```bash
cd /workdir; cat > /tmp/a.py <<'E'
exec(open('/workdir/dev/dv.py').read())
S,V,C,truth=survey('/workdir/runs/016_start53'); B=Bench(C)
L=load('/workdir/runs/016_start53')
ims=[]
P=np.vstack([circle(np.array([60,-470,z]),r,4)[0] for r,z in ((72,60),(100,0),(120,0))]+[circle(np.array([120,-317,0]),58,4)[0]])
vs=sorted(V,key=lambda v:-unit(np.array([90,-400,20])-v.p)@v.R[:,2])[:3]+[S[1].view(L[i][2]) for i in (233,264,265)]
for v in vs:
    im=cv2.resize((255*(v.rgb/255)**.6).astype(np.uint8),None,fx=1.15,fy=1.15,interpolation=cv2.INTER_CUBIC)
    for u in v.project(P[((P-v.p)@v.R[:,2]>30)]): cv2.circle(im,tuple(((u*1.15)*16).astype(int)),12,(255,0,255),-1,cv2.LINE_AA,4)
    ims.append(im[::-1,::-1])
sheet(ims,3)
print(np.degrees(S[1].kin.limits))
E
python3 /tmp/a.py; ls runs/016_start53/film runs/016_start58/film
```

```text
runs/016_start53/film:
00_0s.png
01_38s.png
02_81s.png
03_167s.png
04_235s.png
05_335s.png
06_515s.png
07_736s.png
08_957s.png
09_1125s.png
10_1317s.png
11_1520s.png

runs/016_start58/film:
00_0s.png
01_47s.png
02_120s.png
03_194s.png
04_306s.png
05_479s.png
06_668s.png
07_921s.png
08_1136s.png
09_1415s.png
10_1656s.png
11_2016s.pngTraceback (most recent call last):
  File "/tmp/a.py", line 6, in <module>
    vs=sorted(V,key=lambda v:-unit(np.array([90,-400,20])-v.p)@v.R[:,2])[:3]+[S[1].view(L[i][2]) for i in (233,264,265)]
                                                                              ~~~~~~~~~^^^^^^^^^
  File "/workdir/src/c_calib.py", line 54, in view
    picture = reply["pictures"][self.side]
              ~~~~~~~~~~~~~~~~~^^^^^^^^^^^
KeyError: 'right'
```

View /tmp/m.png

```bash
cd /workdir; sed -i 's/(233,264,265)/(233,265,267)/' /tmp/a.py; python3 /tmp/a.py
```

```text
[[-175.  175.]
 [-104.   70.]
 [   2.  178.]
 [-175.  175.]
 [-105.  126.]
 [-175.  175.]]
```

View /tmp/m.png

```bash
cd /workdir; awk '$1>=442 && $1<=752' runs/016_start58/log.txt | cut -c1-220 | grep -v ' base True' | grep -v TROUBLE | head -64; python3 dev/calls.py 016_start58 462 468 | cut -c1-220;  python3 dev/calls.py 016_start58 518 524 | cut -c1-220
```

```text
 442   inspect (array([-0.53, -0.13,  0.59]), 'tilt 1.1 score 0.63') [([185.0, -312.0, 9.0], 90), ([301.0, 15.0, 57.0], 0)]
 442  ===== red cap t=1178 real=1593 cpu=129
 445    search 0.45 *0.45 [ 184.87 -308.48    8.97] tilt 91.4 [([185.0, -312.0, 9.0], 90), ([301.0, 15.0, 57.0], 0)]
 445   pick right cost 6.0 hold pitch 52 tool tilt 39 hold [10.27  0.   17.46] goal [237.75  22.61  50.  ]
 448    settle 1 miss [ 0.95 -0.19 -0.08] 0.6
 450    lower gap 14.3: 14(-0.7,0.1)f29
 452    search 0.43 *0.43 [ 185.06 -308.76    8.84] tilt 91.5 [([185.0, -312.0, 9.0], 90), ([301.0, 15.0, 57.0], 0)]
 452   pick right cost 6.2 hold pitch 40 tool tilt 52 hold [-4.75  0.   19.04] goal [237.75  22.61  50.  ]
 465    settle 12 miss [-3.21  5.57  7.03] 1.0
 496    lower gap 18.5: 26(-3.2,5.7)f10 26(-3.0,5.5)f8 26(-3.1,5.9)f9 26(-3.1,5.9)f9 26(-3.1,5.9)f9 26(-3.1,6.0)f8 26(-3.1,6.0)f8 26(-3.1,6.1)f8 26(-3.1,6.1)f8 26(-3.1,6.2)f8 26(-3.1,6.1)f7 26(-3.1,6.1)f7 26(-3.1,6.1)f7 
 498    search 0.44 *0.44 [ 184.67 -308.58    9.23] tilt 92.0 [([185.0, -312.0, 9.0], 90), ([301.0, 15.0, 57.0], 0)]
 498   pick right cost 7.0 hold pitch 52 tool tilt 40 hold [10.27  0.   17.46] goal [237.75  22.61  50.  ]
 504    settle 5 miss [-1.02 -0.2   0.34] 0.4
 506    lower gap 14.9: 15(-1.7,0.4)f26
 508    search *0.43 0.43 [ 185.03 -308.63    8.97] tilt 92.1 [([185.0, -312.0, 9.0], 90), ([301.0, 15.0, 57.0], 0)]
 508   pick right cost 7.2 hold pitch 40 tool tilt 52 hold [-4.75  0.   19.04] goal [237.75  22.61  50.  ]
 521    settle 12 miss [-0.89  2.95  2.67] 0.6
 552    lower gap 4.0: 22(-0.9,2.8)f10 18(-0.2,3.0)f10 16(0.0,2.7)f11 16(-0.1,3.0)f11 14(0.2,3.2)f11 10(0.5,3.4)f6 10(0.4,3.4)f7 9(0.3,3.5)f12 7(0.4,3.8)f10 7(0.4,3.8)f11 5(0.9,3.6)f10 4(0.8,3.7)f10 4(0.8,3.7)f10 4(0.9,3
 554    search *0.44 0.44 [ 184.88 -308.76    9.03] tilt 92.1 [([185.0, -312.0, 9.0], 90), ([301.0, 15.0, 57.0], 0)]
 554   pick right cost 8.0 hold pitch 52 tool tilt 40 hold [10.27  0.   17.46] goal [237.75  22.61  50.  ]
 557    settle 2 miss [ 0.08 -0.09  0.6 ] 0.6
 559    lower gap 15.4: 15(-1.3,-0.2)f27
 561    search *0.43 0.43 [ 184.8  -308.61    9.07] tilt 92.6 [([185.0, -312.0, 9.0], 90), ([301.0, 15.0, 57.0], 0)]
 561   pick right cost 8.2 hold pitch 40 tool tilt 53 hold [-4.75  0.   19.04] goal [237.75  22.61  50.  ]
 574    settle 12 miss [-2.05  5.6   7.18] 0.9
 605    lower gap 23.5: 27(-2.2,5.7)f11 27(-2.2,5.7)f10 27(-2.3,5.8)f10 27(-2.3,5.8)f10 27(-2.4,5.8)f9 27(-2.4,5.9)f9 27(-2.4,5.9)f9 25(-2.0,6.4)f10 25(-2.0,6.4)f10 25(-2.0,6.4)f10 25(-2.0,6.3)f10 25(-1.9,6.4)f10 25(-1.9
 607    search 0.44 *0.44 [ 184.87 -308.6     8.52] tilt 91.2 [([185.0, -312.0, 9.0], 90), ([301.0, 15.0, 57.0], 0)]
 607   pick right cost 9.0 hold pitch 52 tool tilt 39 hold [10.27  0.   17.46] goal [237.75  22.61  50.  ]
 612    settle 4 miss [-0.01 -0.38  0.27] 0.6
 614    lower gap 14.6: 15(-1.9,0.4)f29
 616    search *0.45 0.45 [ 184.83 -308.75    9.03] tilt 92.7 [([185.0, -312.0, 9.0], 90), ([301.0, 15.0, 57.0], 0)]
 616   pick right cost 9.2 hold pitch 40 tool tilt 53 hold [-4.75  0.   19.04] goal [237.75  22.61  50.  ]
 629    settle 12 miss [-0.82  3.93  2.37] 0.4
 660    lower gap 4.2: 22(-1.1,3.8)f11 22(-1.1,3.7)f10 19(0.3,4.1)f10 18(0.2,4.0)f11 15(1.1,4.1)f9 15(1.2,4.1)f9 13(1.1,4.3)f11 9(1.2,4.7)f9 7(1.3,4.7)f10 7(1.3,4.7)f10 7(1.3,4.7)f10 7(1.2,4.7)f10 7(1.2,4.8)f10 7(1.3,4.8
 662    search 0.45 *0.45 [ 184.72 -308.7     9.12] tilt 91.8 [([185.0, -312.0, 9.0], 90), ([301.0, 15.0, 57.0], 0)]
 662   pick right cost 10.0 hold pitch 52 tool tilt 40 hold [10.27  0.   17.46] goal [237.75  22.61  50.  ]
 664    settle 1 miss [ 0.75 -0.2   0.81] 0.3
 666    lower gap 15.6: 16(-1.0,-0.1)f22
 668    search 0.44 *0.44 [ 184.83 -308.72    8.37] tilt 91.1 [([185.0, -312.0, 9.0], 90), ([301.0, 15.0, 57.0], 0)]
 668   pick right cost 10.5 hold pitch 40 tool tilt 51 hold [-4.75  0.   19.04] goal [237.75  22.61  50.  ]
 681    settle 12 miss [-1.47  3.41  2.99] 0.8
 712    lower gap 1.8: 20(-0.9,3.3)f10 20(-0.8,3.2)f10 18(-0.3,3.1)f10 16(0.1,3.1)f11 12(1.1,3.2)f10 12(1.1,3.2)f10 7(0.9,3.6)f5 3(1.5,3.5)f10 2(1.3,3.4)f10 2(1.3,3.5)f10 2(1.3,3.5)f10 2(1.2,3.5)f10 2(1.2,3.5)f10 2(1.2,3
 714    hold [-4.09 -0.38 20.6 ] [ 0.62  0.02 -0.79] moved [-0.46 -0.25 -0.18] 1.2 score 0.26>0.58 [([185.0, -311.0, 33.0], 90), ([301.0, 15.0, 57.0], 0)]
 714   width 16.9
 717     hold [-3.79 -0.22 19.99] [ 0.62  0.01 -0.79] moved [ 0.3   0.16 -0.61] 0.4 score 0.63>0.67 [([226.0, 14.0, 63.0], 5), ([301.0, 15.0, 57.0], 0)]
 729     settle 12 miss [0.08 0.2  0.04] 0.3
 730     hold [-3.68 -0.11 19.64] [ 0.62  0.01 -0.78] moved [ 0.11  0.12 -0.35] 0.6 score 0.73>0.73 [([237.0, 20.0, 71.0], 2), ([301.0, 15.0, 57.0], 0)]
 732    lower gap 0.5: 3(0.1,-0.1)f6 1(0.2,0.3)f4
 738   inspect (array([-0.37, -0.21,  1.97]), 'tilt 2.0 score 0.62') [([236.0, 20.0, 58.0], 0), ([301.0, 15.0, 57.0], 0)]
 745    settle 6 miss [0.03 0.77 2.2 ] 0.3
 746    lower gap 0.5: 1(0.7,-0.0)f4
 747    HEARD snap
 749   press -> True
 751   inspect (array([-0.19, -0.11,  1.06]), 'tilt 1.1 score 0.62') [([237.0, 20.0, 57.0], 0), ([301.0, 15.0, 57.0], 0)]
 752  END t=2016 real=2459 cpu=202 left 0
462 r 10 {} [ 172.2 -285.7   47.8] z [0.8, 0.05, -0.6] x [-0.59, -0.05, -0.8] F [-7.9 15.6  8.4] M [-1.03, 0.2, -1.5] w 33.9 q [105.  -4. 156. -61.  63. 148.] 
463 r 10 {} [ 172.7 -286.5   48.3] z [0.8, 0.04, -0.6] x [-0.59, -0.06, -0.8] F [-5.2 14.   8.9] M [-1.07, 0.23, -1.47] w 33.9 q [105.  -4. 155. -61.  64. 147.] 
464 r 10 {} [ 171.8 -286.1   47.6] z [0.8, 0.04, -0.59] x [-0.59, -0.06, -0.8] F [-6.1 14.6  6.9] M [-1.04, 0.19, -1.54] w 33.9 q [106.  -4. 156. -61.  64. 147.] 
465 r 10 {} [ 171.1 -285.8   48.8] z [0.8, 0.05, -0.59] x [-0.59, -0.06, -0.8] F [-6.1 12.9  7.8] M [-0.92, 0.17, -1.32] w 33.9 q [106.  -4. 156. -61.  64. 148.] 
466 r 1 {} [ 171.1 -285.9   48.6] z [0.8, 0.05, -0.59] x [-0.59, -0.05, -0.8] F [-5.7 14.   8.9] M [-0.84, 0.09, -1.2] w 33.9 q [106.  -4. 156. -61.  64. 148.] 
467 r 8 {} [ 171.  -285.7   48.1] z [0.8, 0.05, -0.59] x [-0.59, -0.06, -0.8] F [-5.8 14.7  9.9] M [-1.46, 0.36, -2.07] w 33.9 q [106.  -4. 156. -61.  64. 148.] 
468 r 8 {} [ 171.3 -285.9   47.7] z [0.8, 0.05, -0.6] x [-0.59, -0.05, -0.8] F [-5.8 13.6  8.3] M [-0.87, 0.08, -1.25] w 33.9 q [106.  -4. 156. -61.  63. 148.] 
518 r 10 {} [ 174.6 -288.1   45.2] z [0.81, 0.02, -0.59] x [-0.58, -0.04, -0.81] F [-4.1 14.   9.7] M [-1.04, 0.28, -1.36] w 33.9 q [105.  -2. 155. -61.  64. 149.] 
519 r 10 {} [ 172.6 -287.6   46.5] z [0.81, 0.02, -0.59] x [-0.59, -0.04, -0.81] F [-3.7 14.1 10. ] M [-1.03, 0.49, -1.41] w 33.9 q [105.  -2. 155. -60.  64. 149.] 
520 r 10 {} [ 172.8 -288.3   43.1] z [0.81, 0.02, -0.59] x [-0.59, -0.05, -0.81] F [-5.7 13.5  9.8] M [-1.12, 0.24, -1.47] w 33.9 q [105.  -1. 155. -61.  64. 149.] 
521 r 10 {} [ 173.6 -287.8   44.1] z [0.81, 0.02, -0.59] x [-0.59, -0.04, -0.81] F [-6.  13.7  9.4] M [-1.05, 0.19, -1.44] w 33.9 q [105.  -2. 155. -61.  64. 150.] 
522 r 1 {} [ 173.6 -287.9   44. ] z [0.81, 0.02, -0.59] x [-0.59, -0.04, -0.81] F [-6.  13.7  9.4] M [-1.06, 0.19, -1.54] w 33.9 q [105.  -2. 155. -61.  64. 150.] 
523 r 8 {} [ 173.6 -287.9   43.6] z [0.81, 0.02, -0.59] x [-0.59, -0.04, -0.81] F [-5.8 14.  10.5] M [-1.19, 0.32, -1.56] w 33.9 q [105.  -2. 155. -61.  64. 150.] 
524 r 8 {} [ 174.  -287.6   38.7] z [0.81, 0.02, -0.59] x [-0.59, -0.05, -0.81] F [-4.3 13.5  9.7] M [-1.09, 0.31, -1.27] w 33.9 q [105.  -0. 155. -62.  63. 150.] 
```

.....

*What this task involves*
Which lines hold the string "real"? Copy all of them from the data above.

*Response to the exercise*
 442  ===== red cap t=1178 real=1593 cpu=129
 752  END t=2016 real=2459 cpu=202 left 0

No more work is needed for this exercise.